As more people sought him out for healing or advice, he and his disciples felt the need of a regular temple for worshipping Shiva. At a beautiful spot in a river near Aruvippuram, he had his followers build a small canopy of coconut leaves and mango leaves over an altar on a rock jutting out in the water.


In those days, the foundation and consecration of a Hindu temple was the exclusive monopoly of the Brahmins. Sree Narayana’s first revolutionary act was the challenge thrown against this monopoly, by him consecrating temples. The first in this line was the temple dedicated to Shiva in Aruvippuram in 1888 A.D. To have proper appreciation of the magnitude of Sree Narayana’s achievements, it is necessary to understand the background of the social conditions in which he was born and brought up.  Kerala, reputed for its natural beauty and richness of life, was alas, the cursed land of caste tyranny at that time; to such an extent that it was really a “lunatic asylum” as Swami Vivekananda branded it. The non-caste Hindus, the “Avarnas” were groaning under the terrible weight of social, economic, religious and political oppression imposed upon them by caste Hindus or “Savarnas”. Not only temples of God but also temples of learning were also shut against them by twin weapons of untouchability and inapproachability.  They had to toil hard for their caste-Hindu masters with hardly any reward.  They had to suffer a multitude of disabilities that broke the very backbone of their life.

 

The people of the Ezhava community were the first to be awakened by the teachings of Sree Narayana and to be inspired into a spirit of mass militancy to eradicate their social disabilities. His action was the Keralite equivalent of overturning the tables of the moneychangers, or refusing to give up a seat on the bus. From the beginning of time, so far as anyone knew, only Brahmins had ever installed an idol. "Yet when Swami performed the sacred rite it appeared so natural for him to pick up a small rock and install it."
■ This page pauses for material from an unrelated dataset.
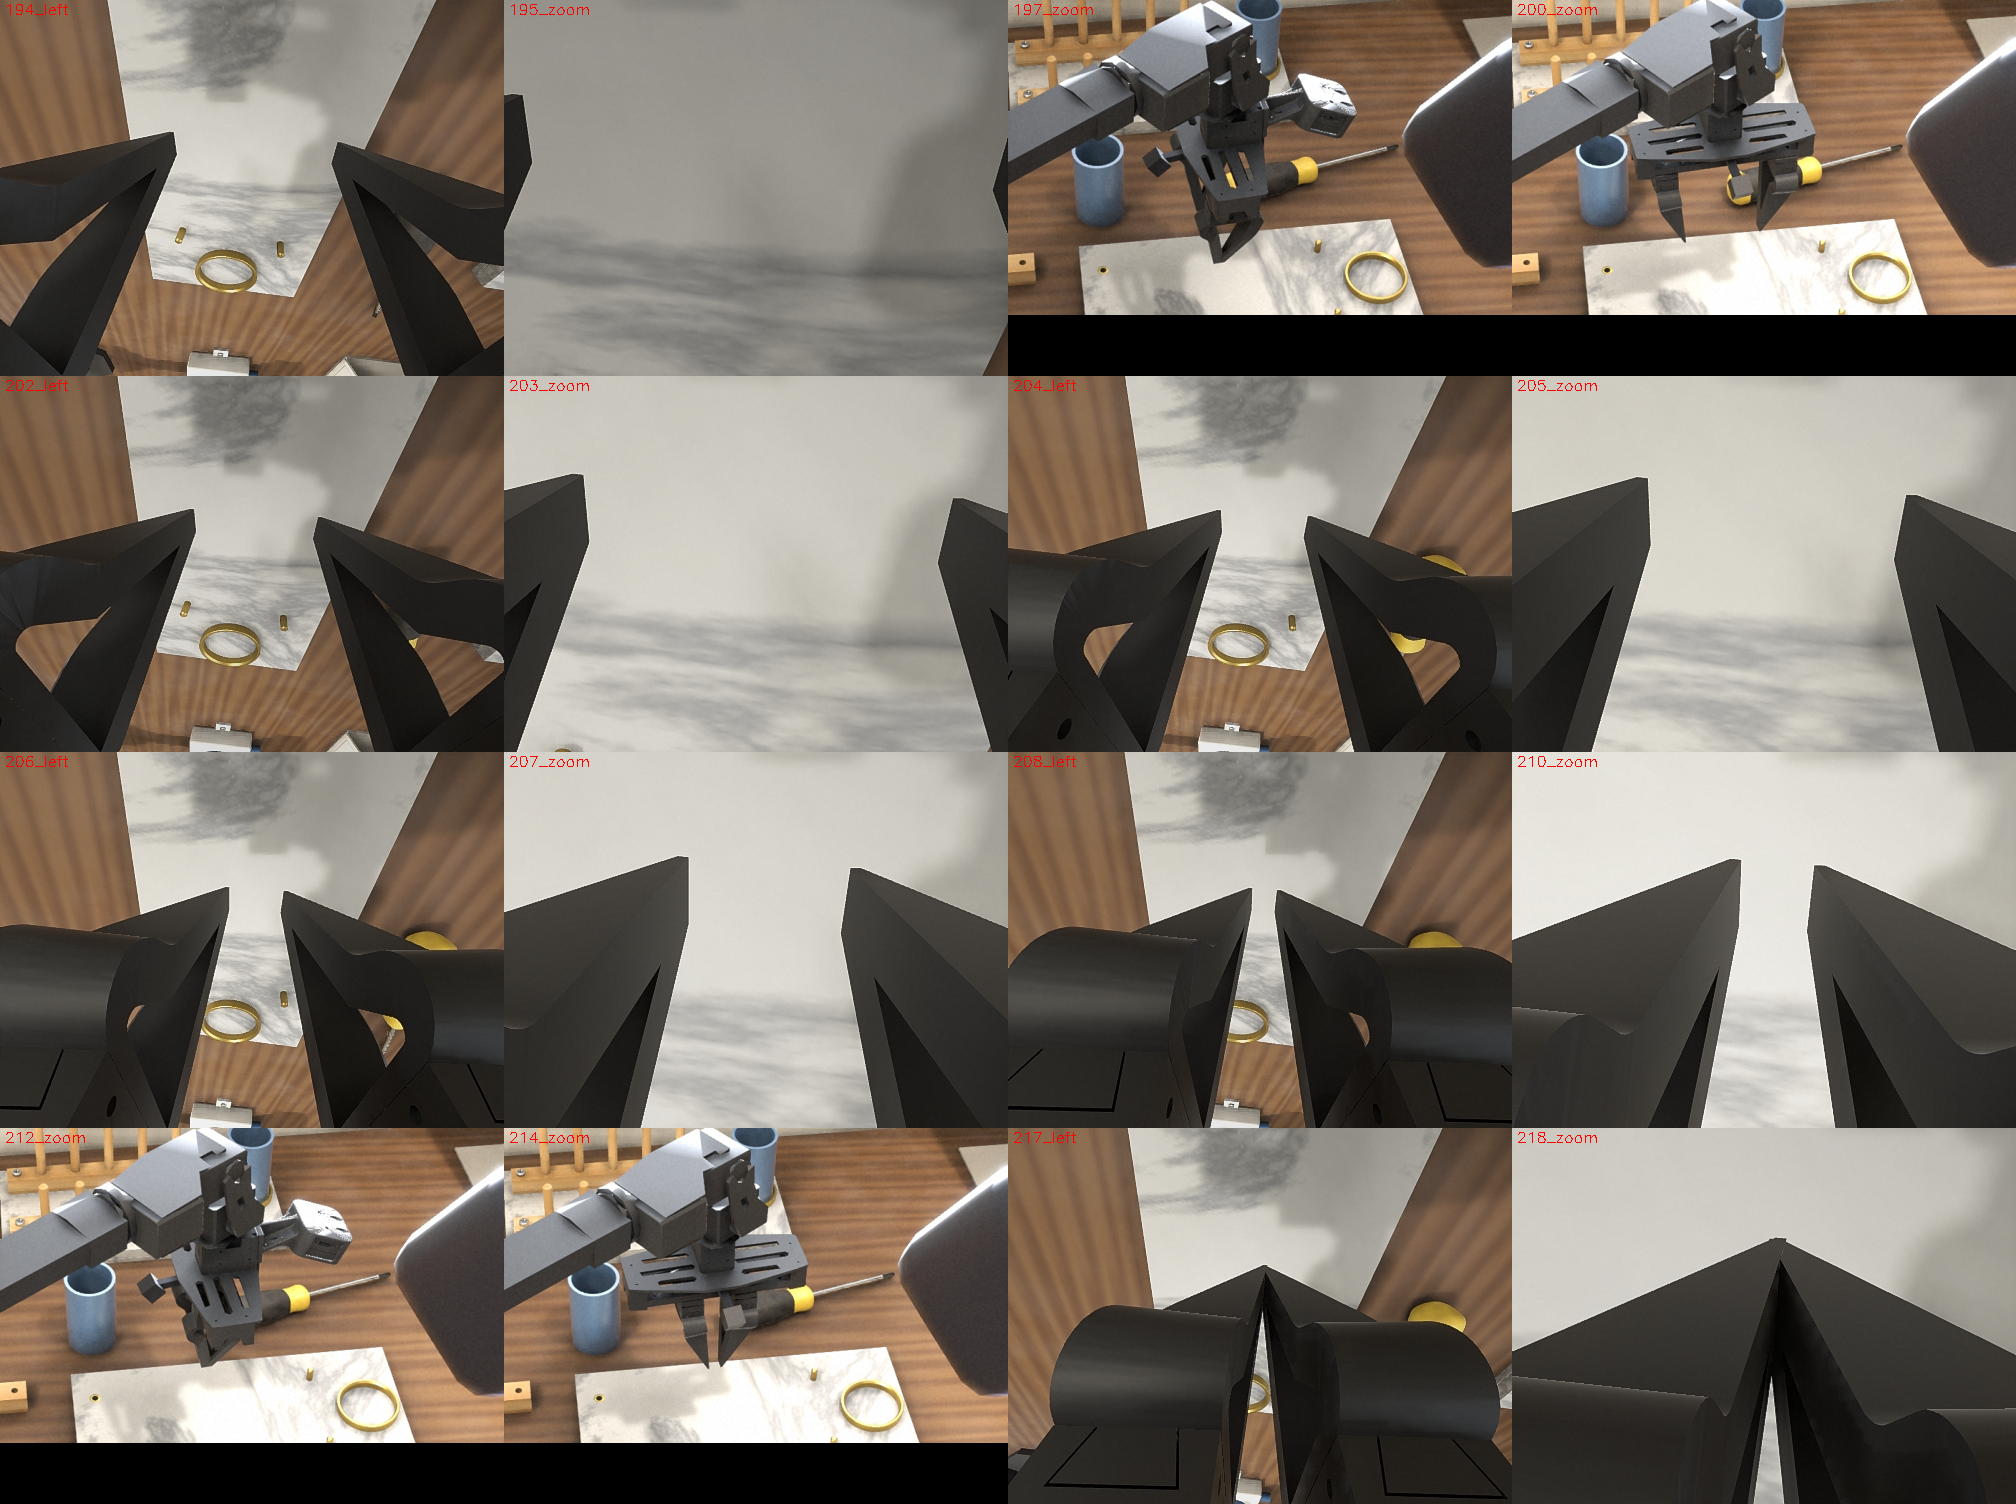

Caste did not crumble immediately, however. Sree Narayana Guru, along with many other reformers, spent their lives confrontation for more rights for the various castes--more representation in government jobs, increased educational opportunity, the right to enter and worship at all temples. But all the mundane struggle for civil rights went on in an atmosphere of spirituality; more than the simple assertion of power by a group too large to be ignored, it was also the statement of a moral ideal, a view of hum an dignity against the oppressions both of feudalism and of faith. "One caste, one religion, one God for man," was Sree Narayana Guru's rallying cry.

 

Sree Narayana founded two famous Ashrams, one at Varkala and the other at Alwaye, with educational institutions attached to them. These Ashrams remain the centers of purity and universal fraternity, the ideals, which the Guru greatly appreciated and nourished.  Sree Narayana did not attempt to find a new religion, but he propounded a great creed, the creed of “Universal Goodness”.  Thanks to Sree Narayana, the Ezhavas came to have their own temples on the model of caste-Hindu temples that denied them admission, and in their temples they could worship the deities until then monopolized by caste Hindus. 

 

Within a few years Sree Narayana established a multitude of temples all over Kerala.  The temples at Vakkom, Kulathur and Kovalam in south Travancore area, at Cherai, Koorkancherry and Peringottukara in Cochin area, and Tellicherry, Cannanore and Calicut in the Malabar area of Kerala State and Mangalore in Karnataka state are some of the most celebrated among these temples. It is significant that the history of founding of Temples by Sree Narayana was a process of evolution through which he slowly prepared the minds of the masses in the progressive realization of more and more revolutionary ideas the great Guru Sree Narayana attained Samadhi on September 20, 1928.  Thus physically Guru disappeared, but spiritually he lives forever in the minds of mankind.